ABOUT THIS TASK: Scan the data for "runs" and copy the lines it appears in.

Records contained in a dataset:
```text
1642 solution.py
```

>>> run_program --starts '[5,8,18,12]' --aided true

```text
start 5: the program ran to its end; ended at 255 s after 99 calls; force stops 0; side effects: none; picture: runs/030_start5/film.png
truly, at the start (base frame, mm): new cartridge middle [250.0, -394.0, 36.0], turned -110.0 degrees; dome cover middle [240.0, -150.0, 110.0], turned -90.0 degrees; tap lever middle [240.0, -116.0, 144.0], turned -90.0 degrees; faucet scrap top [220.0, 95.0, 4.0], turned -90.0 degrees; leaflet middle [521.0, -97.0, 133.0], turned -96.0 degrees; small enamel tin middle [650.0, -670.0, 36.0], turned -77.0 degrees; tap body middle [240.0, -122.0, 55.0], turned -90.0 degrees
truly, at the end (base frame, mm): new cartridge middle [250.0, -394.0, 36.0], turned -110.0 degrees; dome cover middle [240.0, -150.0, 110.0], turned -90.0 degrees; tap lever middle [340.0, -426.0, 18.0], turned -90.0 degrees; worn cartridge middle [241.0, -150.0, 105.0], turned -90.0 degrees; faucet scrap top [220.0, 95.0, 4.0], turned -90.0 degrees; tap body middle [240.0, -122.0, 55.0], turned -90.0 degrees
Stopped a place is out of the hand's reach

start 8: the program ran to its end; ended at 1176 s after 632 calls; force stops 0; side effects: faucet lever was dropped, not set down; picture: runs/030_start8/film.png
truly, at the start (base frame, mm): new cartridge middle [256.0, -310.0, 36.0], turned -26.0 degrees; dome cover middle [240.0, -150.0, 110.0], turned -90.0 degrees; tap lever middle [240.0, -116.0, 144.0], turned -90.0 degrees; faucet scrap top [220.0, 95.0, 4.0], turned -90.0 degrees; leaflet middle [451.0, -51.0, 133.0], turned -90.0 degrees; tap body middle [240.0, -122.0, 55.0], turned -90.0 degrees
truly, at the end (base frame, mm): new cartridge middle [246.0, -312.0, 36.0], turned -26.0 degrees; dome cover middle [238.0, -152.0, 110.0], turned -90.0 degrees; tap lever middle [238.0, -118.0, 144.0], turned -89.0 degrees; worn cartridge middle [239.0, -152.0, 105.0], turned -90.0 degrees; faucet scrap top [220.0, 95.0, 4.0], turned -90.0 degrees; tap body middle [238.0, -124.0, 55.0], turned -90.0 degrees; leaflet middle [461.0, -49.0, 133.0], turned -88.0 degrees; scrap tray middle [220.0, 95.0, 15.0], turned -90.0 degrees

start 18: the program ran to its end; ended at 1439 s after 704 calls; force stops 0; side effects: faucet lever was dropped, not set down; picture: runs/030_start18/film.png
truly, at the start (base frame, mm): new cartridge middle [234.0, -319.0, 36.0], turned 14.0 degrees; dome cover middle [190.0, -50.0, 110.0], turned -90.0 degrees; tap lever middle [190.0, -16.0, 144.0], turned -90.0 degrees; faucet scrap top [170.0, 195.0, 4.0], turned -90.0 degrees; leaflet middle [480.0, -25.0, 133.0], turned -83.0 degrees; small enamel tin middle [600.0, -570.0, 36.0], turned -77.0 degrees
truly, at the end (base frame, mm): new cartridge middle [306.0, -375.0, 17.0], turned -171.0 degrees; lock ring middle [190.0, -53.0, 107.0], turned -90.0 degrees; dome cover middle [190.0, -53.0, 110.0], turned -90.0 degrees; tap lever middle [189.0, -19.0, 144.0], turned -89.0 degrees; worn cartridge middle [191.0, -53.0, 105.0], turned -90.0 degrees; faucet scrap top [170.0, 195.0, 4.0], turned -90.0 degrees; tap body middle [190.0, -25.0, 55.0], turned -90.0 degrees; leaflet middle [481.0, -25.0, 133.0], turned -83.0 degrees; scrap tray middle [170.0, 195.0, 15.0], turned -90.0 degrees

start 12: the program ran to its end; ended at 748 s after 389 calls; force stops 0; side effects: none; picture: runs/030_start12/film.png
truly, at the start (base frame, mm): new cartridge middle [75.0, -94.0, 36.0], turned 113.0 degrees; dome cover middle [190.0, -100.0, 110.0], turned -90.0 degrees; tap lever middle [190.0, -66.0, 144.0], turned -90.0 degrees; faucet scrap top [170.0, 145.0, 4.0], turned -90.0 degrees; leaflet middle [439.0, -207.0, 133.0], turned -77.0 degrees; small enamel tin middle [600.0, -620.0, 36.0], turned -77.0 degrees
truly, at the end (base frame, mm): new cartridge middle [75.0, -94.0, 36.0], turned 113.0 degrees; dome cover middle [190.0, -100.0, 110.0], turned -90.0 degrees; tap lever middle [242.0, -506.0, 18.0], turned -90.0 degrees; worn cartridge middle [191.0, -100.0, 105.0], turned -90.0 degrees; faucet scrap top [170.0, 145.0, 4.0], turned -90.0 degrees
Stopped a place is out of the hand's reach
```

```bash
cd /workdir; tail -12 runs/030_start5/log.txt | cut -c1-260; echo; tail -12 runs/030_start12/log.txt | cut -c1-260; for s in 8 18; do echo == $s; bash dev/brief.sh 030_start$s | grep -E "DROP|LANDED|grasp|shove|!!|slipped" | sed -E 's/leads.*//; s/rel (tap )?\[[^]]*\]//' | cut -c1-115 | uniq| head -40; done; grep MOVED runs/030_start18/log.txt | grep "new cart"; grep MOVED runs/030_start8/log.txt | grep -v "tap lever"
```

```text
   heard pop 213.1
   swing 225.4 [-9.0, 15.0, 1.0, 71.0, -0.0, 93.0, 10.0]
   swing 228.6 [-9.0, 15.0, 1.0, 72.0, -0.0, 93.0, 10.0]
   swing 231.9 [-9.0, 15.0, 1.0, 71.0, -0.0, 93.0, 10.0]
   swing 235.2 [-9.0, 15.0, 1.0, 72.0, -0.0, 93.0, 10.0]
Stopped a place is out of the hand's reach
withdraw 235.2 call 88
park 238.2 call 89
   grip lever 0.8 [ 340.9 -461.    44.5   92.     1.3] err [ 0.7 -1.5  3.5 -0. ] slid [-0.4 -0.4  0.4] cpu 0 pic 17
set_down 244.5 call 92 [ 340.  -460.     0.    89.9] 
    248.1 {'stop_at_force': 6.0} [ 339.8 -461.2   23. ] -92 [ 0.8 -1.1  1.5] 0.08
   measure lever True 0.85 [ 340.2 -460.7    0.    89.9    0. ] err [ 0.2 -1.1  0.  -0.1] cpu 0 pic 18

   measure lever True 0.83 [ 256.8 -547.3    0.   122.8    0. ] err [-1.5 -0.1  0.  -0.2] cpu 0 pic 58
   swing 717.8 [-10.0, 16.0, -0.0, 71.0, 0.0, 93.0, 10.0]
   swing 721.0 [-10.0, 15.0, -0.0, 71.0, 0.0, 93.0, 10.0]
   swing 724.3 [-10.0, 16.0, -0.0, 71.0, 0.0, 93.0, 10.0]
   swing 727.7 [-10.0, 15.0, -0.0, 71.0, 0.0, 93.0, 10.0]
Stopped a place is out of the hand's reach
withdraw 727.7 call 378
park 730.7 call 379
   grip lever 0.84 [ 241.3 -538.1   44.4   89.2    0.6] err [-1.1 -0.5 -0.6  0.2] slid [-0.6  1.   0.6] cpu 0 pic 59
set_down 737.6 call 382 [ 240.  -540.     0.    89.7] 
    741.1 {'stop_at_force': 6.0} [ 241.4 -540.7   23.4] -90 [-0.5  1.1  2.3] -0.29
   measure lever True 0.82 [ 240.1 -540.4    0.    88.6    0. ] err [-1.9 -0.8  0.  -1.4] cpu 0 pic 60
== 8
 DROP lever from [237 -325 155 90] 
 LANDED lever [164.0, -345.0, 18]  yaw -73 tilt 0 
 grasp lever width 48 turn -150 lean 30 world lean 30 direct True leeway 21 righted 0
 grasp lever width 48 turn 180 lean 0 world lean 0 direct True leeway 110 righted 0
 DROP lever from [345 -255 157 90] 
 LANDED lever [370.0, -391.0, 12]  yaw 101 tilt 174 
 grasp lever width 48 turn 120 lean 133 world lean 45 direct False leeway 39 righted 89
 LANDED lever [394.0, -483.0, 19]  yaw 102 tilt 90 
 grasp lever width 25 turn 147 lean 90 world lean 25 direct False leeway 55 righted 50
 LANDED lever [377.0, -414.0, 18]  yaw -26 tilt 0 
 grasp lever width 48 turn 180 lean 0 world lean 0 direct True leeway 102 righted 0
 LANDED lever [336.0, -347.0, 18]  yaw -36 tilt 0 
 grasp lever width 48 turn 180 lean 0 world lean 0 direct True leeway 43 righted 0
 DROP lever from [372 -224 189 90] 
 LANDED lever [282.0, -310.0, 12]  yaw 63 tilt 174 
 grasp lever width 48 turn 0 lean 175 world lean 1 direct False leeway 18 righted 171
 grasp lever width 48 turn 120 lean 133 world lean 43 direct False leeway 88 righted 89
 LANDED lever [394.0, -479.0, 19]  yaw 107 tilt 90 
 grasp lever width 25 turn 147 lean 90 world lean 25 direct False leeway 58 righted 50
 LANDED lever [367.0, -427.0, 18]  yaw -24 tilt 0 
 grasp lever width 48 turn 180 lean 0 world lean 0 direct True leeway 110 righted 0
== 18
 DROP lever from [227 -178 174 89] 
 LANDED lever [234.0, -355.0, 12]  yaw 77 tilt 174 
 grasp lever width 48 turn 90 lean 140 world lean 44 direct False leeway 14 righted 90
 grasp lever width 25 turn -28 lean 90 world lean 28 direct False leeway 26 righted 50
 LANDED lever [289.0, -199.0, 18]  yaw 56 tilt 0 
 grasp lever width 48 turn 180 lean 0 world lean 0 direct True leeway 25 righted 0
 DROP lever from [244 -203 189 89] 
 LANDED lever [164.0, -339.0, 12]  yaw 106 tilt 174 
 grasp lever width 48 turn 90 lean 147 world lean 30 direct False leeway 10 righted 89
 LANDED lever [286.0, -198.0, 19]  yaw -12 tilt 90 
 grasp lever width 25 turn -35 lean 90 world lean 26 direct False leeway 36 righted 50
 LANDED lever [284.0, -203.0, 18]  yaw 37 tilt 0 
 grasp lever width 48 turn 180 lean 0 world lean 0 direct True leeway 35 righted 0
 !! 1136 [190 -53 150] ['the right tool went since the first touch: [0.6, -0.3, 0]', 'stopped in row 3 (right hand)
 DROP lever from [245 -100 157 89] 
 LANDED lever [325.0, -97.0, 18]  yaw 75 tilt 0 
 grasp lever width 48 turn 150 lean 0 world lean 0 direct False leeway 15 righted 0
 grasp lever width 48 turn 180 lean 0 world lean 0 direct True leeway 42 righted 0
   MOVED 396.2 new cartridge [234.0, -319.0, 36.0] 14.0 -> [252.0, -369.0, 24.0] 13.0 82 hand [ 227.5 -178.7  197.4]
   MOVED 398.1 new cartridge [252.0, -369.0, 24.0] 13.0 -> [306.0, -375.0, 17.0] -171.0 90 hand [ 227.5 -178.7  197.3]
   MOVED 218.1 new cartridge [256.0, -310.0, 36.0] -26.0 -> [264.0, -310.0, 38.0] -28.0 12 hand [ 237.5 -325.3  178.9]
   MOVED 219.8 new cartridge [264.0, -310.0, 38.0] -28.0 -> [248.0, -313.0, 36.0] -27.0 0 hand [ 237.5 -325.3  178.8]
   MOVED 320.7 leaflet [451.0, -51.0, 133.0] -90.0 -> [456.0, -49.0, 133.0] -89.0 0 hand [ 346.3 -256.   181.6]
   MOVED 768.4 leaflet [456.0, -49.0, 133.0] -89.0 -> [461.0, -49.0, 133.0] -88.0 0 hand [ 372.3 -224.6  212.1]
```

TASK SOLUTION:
start 5: the program ran to its end; ended at 255 s after 99 calls; force stops 0; side effects: none; picture: runs/030_start5/film.png
start 8: the program ran to its end; ended at 1176 s after 632 calls; force stops 0; side effects: faucet lever was dropped, not set down; picture: runs/030_start8/film.png
start 18: the program ran to its end; ended at 1439 s after 704 calls; force stops 0; side effects: faucet lever was dropped, not set down; picture: runs/030_start18/film.png
start 12: the program ran to its end; ended at 748 s after 389 calls; force stops 0; side effects: none; picture: runs/030_start12/film.png
cd /workdir; tail -12 runs/030_start5/log.txt | cut -c1-260; echo; tail -12 runs/030_start12/log.txt | cut -c1-260; for s in 8 18; do echo == $s; bash dev/brief.sh 030_start$s | grep -E "DROP|LANDED|grasp|shove|!!|slipped" | sed -E 's/leads.*//; s/rel (tap )?\[[^]]*\]//' | cut -c1-115 | uniq| head -40; done; grep MOVED runs/030_start18/log.txt | grep "new cart"; grep MOVED runs/030_start8/log.txt | grep -v "tap lever"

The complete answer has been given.